Doces tolices

Capítulo IV

Posted on: 22/04/2011

Finalmente – e deve ser contra qualquer manual ralé de estruturas narrativas iniciar um capítulo com essa palavra -, voltemos o foco para a bailarina tristonha.
Logo depois de sair fugida do espetáculo e do palhaço, e depois de juntar seus cacarecos no trailer roxo, parou em uma lanchonete não muito longe do circo para comer um gorduroso hambúrguer.

Uma vez que havia decidido largar a lona, não havia razão para continuar sua dieta. E um hambúrguer agora conteria toda catarse que Édipo nenhum jamais alcançaria.

Quando o lanche chegou, seus olhos brilharam do mesmo jeito com que o palhaço sonhara motivar. As batatas fritas – não existe hambúrguer sem batata frita, repetia – iam gostosamente à sua boca e eram estraçalhadas com a saliva que abundava tão logo tocavam a lingua da bailarina. Não há melhor sensação do que a satisfação da gula (embora as tias católicas alertem para a eterna insatisfação do pecado capital).

A jaqueta jeans desbotada propositalmente (pelas mesmas brilhantes  indústrias que pregam o penteado meticulosamente bagunçado) cobria boa parte de seu colant. O tutu já estava na sua vellha mala marrom, disputando espaço com as sapatilhas, os infinitos laços, livros e bexigas (ela gosta de enchê-las pouco antes de dormir). O cabelo todo repuxado e lambuzado de gel com glitter, porém, a entregava – apesar de a forte maquiagem já estar apagada, fazendo seu anguloso rosto desnudo exibir destemido algumas poucas rugas na região da testa e dos olhos grandes e castanhos.

Sua mala era pequena, mas suficiente para dar pinta de que a bailarina estava de viagem. O balconista, ao vê-la carregando o objeto com alguma dificuldade, selecionou a abordagem mais óbvia do Livro de Abordagens Estúpidas por Desconhecidos: “Fugiu de casa, é?!”. Esta frase divide o pódio com “Ah! Pra mim?! Não precisava!”. Infelizmente esse livro vazou do Circuito dos Bares e Lanchonetes para alcançar círculos sociais desagradáveis já na essência, como o Círculo dos Parentes Distantes.

À abordagem criativa, ela valeu-se da resposta mais universal: sorriu suspirando e apertando os olhos, expressão maravilhosa que consegue economizar bastante tempo ao dizer “Amor, não estou com bom humor hoje. Mas não percamos tempo. Esta é uma relação historicamente impessoal e prefiro que continue assim. Desculpe se estou sendo grosseiro/grosseira, não quero te ofender. Passado isso, estamos numa boa? Fico feliz!”. O balconista compreendeu e anotou o pedido.

Quando a última mordida abocanhou o resto do lanche, um sentimento imperioso começou a se formar: tinha que que encontrar um lugar para ficar (apesar de não gostar de rimar ao pensar…).

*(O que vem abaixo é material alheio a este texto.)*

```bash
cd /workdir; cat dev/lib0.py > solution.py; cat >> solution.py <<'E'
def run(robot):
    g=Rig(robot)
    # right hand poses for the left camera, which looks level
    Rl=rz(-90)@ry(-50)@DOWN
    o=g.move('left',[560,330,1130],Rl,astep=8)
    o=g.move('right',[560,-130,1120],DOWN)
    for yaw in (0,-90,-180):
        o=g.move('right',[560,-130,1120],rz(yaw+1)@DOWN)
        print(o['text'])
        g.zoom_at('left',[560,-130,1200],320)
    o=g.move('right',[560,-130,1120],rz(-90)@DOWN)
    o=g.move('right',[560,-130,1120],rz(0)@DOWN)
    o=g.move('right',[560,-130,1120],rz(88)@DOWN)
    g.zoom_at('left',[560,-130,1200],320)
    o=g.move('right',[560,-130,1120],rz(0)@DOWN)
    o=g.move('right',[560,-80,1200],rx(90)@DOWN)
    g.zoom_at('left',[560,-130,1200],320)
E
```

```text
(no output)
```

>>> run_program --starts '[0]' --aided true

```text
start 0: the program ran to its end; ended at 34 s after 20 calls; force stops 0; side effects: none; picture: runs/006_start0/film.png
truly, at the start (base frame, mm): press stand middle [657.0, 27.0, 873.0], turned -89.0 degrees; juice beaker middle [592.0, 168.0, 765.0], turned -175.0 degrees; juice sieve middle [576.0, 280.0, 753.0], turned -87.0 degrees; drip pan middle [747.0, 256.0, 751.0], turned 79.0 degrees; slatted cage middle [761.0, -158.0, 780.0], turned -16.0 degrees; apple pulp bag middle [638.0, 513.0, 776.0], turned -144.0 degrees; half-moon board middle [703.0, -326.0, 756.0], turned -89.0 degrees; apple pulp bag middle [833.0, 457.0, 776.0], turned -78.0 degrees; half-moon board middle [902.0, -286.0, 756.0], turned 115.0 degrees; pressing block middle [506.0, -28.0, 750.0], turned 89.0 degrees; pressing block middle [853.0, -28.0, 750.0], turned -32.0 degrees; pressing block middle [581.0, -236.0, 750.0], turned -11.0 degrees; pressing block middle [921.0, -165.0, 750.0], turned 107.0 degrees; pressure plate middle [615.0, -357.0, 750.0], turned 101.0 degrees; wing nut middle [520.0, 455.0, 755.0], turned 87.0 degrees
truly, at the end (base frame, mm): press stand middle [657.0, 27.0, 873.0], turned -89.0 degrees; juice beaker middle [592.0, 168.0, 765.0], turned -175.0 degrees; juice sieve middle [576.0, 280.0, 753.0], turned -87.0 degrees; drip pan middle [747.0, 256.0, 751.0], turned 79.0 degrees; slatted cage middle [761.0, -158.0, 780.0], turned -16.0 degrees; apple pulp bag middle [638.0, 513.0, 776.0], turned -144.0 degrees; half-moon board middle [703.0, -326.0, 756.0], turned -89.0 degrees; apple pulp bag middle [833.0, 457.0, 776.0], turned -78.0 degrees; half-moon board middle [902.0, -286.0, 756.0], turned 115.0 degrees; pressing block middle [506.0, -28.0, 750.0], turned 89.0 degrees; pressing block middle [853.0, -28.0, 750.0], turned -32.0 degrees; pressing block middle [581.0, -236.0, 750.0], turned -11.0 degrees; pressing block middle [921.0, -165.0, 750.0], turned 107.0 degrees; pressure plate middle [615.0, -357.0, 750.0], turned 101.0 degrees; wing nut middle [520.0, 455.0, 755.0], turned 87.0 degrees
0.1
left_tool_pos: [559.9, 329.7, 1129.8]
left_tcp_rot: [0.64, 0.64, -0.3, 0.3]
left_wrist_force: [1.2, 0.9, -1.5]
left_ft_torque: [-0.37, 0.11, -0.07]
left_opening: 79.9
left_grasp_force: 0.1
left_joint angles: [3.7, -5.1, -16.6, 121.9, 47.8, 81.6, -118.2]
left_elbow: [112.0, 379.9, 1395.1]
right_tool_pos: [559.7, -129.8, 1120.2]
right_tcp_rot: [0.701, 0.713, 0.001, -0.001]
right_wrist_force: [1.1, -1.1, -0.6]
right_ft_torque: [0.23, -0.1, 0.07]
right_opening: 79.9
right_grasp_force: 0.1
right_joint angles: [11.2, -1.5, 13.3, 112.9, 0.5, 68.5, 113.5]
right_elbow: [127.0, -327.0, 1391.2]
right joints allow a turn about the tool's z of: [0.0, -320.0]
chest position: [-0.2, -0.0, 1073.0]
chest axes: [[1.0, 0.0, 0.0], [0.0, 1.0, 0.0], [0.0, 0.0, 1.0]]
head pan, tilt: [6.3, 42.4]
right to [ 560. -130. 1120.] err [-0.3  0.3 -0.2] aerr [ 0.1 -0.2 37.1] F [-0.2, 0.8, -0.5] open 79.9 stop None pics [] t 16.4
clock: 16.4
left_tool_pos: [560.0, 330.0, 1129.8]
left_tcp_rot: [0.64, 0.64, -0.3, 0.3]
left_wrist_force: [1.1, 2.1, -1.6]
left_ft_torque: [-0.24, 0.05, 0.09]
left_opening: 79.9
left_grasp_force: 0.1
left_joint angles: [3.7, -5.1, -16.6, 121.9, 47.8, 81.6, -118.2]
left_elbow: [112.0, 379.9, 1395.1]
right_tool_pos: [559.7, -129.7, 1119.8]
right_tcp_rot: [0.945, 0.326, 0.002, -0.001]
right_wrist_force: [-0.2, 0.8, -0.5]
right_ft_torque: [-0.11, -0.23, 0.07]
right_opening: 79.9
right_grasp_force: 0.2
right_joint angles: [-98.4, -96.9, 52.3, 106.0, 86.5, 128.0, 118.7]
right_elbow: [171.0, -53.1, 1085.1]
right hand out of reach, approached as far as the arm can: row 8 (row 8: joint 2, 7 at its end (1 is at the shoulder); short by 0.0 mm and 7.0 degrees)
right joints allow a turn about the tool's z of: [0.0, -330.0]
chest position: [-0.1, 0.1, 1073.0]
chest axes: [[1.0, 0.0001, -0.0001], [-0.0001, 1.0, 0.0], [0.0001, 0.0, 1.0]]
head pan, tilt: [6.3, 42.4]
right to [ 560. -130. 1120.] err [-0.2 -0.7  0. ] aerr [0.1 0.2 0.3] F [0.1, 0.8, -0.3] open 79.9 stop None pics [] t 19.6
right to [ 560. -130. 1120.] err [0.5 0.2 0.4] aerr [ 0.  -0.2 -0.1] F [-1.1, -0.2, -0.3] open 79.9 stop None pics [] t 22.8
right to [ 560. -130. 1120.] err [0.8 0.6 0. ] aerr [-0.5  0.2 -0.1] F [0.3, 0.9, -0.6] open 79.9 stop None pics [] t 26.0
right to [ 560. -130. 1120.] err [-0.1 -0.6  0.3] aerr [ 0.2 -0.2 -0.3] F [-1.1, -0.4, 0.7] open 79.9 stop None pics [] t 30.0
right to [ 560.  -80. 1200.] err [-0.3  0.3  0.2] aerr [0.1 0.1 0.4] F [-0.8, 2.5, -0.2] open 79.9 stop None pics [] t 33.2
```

Na antepenúltima batatinha (a 3ª maior), percebeu que não lhe restavam muitas opções: não conhecia ninguém por ali, sua família toda estava na Rússia contando a quem quisesse ouvir que sua menina havia viajado com um renomado grupo de balé classico – pelo menos essa foi a última versão combinada entre eles-, tinha pouco dinheiro e auxílio-desemprego era uma piada entre o povo circense, além disso, não cogitava dormir na rua ou gastar suas poucas notas com essa questão.

Apenas a certeza de estar mais feliz agora não a jogava no abismo da falta de alternativas.